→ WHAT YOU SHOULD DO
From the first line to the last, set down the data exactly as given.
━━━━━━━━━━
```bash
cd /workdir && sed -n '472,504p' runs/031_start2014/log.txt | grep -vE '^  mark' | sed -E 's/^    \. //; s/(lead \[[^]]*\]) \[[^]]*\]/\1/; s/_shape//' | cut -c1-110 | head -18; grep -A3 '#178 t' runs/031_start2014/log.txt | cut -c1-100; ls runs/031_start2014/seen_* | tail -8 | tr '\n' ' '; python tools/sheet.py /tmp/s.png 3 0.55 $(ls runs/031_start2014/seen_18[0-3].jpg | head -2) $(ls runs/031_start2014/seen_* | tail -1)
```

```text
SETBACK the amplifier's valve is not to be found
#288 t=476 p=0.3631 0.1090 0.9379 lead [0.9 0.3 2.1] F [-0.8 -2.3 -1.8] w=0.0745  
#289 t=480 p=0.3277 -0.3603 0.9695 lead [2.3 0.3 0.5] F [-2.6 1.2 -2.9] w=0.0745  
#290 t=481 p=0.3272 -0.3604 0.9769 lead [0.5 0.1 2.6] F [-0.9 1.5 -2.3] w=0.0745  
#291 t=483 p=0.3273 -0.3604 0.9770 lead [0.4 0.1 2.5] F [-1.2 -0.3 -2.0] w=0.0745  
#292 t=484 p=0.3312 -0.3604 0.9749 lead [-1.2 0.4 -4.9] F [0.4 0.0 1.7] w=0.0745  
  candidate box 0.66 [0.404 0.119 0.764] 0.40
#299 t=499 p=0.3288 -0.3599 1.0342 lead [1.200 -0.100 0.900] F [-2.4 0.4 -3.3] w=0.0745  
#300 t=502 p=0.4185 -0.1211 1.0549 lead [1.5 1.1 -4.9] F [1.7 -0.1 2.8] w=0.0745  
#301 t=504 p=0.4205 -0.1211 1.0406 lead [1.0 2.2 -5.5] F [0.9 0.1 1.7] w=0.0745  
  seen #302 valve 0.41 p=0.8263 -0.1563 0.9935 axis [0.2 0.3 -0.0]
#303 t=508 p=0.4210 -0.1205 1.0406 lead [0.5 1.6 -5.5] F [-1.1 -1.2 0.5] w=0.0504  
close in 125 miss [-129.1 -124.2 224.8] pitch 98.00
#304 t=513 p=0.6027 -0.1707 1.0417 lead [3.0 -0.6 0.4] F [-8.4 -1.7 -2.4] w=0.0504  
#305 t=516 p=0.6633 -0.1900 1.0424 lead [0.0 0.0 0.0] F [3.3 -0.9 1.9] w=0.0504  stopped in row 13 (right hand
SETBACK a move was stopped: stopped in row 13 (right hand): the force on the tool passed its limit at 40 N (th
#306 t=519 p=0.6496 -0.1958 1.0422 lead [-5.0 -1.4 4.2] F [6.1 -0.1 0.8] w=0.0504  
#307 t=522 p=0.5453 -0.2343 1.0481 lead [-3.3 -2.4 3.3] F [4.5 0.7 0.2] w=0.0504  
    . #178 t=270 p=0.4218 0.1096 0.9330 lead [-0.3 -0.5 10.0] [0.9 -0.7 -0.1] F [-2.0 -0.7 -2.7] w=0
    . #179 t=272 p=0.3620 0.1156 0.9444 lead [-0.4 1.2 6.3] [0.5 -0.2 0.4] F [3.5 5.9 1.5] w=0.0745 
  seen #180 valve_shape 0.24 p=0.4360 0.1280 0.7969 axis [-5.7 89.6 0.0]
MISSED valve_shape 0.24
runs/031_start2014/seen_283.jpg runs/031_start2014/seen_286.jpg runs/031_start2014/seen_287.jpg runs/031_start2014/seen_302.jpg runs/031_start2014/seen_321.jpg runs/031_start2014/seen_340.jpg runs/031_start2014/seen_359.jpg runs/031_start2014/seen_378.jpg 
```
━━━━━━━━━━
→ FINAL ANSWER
```bash
cd /workdir && sed -n '472,504p' runs/031_start2014/log.txt | grep -vE '^  mark' | sed -E 's/^    \. //; s/(lead \[[^]]*\]) \[[^]]*\]/\1/; s/_shape//' | cut -c1-110 | head -18; grep -A3 '#178 t' runs/031_start2014/log.txt | cut -c1-100; ls runs/031_start2014/seen_* | tail -8 | tr '\n' ' '; python tools/sheet.py /tmp/s.png 3 0.55 $(ls runs/031_start2014/seen_18[0-3].jpg | head -2) $(ls runs/031_start2014/seen_* | tail -1)
```

```text
SETBACK the amplifier's valve is not to be found
#288 t=476 p=0.3631 0.1090 0.9379 lead [0.9 0.3 2.1] F [-0.8 -2.3 -1.8] w=0.0745  
#289 t=480 p=0.3277 -0.3603 0.9695 lead [2.3 0.3 0.5] F [-2.6 1.2 -2.9] w=0.0745  
#290 t=481 p=0.3272 -0.3604 0.9769 lead [0.5 0.1 2.6] F [-0.9 1.5 -2.3] w=0.0745  
#291 t=483 p=0.3273 -0.3604 0.9770 lead [0.4 0.1 2.5] F [-1.2 -0.3 -2.0] w=0.0745  
#292 t=484 p=0.3312 -0.3604 0.9749 lead [-1.2 0.4 -4.9] F [0.4 0.0 1.7] w=0.0745  
  candidate box 0.66 [0.404 0.119 0.764] 0.40
#299 t=499 p=0.3288 -0.3599 1.0342 lead [1.200 -0.100 0.900] F [-2.4 0.4 -3.3] w=0.0745  
#300 t=502 p=0.4185 -0.1211 1.0549 lead [1.5 1.1 -4.9] F [1.7 -0.1 2.8] w=0.0745  
#301 t=504 p=0.4205 -0.1211 1.0406 lead [1.0 2.2 -5.5] F [0.9 0.1 1.7] w=0.0745  
  seen #302 valve 0.41 p=0.8263 -0.1563 0.9935 axis [0.2 0.3 -0.0]
#303 t=508 p=0.4210 -0.1205 1.0406 lead [0.5 1.6 -5.5] F [-1.1 -1.2 0.5] w=0.0504  
close in 125 miss [-129.1 -124.2 224.8] pitch 98.00
#304 t=513 p=0.6027 -0.1707 1.0417 lead [3.0 -0.6 0.4] F [-8.4 -1.7 -2.4] w=0.0504  
#305 t=516 p=0.6633 -0.1900 1.0424 lead [0.0 0.0 0.0] F [3.3 -0.9 1.9] w=0.0504  stopped in row 13 (right hand
SETBACK a move was stopped: stopped in row 13 (right hand): the force on the tool passed its limit at 40 N (th
#306 t=519 p=0.6496 -0.1958 1.0422 lead [-5.0 -1.4 4.2] F [6.1 -0.1 0.8] w=0.0504  
#307 t=522 p=0.5453 -0.2343 1.0481 lead [-3.3 -2.4 3.3] F [4.5 0.7 0.2] w=0.0504  
    . #178 t=270 p=0.4218 0.1096 0.9330 lead [-0.3 -0.5 10.0] [0.9 -0.7 -0.1] F [-2.0 -0.7 -2.7] w=0
    . #179 t=272 p=0.3620 0.1156 0.9444 lead [-0.4 1.2 6.3] [0.5 -0.2 0.4] F [3.5 5.9 1.5] w=0.0745 
  seen #180 valve_shape 0.24 p=0.4360 0.1280 0.7969 axis [-5.7 89.6 0.0]
MISSED valve_shape 0.24
runs/031_start2014/seen_283.jpg runs/031_start2014/seen_286.jpg runs/031_start2014/seen_287.jpg runs/031_start2014/seen_302.jpg runs/031_start2014/seen_321.jpg runs/031_start2014/seen_340.jpg runs/031_start2014/seen_359.jpg runs/031_start2014/seen_378.jpg 
```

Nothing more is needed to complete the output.